I, for one, have peformed just about every service industry task you can imagine. Waitressing mostly, but also hotel work, bar tending and retail sales. My kids are sick of hearing me tell this story, but I have done it all. And that makes me a seasoned expert on what it takes to get and keep a service industry job. And at the risk of annoying my children, I often take the opportunity to point out the shortcomings of the wait staff in most restaurants. (I’m sure to be discreet so as not to embarrass the server for my kids.) For instance, I might advise, “If you are serving soup, make sure the customer has a spoon.” Or, “Don’t ask the customer if they want desert if they are still eating their dinner. ”
Today, while standing with Sophia at the deli counter in the grocery store, an opportunity presented itself that I consider a ”a job seeker’s teachable moment.” While we were waiting for our very efficient and gracious server to fill our cold cuts order, there was a gentleman next to me, about my age, who had ordered a sandwich. His server was a young woman, late teens probably, and appeared to be kind of a whiner. Here’s what happened.
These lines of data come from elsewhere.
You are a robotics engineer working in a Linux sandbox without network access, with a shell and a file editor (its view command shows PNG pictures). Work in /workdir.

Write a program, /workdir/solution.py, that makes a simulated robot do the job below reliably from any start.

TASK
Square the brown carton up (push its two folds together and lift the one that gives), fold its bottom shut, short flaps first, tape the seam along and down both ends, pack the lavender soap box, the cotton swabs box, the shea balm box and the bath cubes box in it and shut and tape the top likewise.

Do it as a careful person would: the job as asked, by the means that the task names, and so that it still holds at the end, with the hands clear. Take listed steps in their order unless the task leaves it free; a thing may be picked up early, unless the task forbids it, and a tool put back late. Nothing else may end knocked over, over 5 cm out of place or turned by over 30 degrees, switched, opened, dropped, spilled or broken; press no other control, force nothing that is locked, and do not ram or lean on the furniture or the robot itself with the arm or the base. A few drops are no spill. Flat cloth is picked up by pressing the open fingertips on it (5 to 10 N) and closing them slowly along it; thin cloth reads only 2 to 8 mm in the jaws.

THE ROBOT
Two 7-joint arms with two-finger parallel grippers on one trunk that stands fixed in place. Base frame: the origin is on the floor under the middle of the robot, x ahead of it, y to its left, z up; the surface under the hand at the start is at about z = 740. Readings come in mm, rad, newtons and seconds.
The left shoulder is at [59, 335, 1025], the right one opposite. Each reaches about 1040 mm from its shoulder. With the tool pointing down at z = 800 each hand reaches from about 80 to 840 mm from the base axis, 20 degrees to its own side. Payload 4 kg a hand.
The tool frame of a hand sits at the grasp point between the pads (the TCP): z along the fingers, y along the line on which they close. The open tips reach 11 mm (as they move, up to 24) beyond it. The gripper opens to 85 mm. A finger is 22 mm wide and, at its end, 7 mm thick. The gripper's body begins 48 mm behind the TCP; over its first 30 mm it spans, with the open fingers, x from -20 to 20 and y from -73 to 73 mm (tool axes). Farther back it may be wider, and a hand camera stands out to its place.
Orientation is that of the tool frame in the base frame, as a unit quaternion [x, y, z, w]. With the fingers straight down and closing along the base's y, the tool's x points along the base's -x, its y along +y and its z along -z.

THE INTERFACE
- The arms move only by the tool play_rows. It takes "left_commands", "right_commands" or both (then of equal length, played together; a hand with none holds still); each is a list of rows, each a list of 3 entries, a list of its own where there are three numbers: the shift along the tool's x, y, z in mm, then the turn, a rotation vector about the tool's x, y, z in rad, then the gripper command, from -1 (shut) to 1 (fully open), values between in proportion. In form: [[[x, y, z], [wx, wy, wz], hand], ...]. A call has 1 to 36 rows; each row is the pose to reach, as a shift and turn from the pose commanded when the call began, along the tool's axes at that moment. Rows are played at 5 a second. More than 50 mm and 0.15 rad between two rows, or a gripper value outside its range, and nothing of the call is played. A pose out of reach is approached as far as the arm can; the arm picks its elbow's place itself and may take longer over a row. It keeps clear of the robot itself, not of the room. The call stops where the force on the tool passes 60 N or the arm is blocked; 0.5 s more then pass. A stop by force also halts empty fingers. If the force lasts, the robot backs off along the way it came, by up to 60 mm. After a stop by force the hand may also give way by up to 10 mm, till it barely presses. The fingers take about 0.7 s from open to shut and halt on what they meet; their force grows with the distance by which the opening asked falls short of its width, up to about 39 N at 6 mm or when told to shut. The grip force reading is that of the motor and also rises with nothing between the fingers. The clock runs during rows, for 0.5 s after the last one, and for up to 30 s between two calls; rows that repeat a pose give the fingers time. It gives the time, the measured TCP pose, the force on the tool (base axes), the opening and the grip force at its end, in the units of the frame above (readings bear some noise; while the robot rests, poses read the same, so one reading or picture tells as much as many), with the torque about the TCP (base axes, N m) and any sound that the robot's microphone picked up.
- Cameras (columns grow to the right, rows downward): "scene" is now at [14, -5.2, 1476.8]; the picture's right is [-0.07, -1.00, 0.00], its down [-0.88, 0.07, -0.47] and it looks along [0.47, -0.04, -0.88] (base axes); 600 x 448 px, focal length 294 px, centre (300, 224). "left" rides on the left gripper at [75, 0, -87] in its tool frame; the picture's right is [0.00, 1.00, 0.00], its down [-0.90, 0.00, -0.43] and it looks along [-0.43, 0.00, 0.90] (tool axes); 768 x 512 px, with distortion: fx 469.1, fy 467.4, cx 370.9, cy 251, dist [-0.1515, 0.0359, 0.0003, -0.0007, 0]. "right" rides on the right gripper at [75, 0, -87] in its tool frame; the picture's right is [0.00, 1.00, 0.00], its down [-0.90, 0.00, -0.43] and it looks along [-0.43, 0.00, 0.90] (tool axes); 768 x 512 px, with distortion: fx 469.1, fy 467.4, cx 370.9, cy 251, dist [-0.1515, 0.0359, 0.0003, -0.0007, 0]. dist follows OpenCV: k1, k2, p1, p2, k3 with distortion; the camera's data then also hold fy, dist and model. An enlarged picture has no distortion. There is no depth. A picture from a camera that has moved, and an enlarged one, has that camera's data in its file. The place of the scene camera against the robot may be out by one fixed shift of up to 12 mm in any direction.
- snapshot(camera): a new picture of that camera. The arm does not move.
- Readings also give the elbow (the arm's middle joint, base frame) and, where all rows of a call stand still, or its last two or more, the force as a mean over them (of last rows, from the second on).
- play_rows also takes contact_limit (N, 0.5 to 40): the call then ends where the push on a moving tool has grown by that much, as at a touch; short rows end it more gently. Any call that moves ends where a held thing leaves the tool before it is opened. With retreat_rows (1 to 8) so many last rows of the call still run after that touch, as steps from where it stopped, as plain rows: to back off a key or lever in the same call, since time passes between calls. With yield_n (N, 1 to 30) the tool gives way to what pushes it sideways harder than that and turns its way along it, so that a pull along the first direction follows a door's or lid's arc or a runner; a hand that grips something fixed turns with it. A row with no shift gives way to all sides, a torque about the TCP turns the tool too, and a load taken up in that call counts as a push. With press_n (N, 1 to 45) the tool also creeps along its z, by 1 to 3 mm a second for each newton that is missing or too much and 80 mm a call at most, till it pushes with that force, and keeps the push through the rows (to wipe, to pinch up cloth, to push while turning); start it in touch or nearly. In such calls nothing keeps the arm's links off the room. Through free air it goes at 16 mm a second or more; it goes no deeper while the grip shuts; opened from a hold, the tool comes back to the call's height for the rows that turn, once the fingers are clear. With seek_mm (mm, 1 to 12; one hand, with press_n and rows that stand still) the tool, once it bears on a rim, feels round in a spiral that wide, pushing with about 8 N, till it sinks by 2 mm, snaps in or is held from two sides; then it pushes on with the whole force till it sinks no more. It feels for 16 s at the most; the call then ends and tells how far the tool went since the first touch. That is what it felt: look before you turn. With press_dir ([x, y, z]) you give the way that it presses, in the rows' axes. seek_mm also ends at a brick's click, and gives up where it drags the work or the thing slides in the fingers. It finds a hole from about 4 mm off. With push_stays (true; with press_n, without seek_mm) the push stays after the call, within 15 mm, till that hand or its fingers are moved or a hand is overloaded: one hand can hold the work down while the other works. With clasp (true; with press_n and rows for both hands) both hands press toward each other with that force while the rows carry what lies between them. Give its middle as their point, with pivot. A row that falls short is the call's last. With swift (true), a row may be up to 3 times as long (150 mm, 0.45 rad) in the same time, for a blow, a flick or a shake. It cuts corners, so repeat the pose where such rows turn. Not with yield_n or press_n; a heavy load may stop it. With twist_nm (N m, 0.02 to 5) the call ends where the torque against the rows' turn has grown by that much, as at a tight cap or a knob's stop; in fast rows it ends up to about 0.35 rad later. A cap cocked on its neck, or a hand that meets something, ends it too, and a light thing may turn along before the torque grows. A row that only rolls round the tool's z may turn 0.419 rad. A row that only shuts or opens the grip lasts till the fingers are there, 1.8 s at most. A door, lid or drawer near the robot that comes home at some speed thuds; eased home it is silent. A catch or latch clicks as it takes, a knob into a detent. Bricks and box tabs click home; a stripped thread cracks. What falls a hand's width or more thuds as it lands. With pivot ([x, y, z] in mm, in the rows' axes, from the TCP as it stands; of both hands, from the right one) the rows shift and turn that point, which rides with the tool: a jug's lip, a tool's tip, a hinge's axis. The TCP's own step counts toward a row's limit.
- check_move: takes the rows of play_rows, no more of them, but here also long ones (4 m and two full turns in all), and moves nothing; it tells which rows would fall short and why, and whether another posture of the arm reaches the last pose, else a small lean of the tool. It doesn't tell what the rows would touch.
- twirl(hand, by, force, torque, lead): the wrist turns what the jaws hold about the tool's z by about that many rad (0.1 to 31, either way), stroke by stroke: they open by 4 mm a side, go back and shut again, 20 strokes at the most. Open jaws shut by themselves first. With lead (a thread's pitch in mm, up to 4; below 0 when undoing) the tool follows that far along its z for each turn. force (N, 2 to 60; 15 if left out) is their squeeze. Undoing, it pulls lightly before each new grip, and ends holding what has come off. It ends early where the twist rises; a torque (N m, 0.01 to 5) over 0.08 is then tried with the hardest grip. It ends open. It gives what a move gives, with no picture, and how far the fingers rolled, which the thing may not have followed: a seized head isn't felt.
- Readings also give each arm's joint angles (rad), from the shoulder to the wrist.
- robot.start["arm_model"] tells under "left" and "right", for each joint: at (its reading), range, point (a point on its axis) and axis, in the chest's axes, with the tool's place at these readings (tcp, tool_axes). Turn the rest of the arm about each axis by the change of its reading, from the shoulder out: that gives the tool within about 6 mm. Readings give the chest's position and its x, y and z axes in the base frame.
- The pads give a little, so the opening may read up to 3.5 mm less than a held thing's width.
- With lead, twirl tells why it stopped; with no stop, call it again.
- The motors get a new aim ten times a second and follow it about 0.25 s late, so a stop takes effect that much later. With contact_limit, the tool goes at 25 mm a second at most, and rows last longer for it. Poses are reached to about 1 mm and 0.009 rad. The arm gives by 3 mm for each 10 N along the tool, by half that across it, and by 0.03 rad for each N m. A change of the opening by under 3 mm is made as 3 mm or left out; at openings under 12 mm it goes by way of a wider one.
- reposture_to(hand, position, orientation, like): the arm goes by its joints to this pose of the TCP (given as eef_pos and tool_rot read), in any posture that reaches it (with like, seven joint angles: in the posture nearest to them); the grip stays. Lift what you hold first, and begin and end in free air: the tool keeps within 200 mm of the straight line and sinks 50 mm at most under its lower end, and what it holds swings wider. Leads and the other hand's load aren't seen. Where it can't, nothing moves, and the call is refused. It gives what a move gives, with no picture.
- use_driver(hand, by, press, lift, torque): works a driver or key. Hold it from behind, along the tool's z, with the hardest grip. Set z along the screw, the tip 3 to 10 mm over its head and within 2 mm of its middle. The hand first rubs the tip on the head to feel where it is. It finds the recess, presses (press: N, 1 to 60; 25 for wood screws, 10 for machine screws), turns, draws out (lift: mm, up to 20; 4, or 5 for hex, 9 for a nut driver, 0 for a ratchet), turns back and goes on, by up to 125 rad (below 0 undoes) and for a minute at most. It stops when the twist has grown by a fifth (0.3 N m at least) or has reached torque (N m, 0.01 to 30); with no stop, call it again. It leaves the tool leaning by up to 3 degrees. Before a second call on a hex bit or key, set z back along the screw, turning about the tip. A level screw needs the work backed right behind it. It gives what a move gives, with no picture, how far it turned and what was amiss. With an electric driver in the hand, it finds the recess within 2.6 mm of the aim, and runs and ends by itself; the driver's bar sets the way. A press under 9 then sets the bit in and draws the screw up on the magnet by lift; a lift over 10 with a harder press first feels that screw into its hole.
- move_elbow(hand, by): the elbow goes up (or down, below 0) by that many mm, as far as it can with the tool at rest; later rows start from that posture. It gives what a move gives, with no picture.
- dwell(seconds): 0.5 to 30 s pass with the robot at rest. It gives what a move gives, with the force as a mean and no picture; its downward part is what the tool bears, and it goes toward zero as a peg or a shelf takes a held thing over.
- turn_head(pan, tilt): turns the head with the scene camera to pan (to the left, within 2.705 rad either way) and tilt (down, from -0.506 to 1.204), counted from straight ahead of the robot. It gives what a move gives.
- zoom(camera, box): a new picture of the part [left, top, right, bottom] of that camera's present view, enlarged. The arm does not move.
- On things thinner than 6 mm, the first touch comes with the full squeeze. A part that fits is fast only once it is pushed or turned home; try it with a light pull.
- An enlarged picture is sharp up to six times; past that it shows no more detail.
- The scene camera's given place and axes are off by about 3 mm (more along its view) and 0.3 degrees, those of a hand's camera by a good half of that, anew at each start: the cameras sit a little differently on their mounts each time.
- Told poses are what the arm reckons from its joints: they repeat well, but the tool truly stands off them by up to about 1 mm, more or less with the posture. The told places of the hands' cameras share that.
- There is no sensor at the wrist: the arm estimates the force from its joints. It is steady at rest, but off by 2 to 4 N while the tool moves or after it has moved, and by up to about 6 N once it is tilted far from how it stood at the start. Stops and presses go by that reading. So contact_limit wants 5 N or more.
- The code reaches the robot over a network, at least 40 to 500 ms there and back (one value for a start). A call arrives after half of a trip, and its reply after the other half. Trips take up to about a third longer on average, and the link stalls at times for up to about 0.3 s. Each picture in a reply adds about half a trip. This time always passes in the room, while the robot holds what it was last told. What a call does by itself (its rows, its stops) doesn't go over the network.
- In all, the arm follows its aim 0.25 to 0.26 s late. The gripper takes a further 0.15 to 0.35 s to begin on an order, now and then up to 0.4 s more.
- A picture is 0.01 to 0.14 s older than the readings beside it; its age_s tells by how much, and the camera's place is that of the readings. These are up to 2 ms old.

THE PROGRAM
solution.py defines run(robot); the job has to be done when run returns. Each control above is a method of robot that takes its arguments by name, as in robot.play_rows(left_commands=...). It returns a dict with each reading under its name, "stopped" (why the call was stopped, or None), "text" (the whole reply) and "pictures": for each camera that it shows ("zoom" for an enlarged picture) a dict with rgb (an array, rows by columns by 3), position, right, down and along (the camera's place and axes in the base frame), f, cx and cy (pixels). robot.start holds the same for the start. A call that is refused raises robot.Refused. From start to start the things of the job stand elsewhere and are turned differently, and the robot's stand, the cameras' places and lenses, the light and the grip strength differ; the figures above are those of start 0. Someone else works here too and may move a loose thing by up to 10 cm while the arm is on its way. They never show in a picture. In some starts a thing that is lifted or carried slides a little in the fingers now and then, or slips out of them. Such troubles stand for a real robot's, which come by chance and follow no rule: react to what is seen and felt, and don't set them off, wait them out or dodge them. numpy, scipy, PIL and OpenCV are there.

She gave him his sandwich and he decided to order another one, and get this, she got annoyed with him. She hissed, “I wish you would have told me sooner that you wanted two sandwiches, it would have been so much easier to have made them both at the same time.”
I cringed. Surprisingly, the customer actually apologized and explained that he had just made up his mind to order a second sandwich. Unbelievable. I seized the moment and pulled Sophia aside and cautioned her, “Never, ever, ever, speak to a customer that way. If you do, and your supervisor hears you, it would be grounds for immediate dismissal.”
To Sophia’s credit, I don’t think she needed to be told. I shudder at the thought of all the kids who don’t know any better.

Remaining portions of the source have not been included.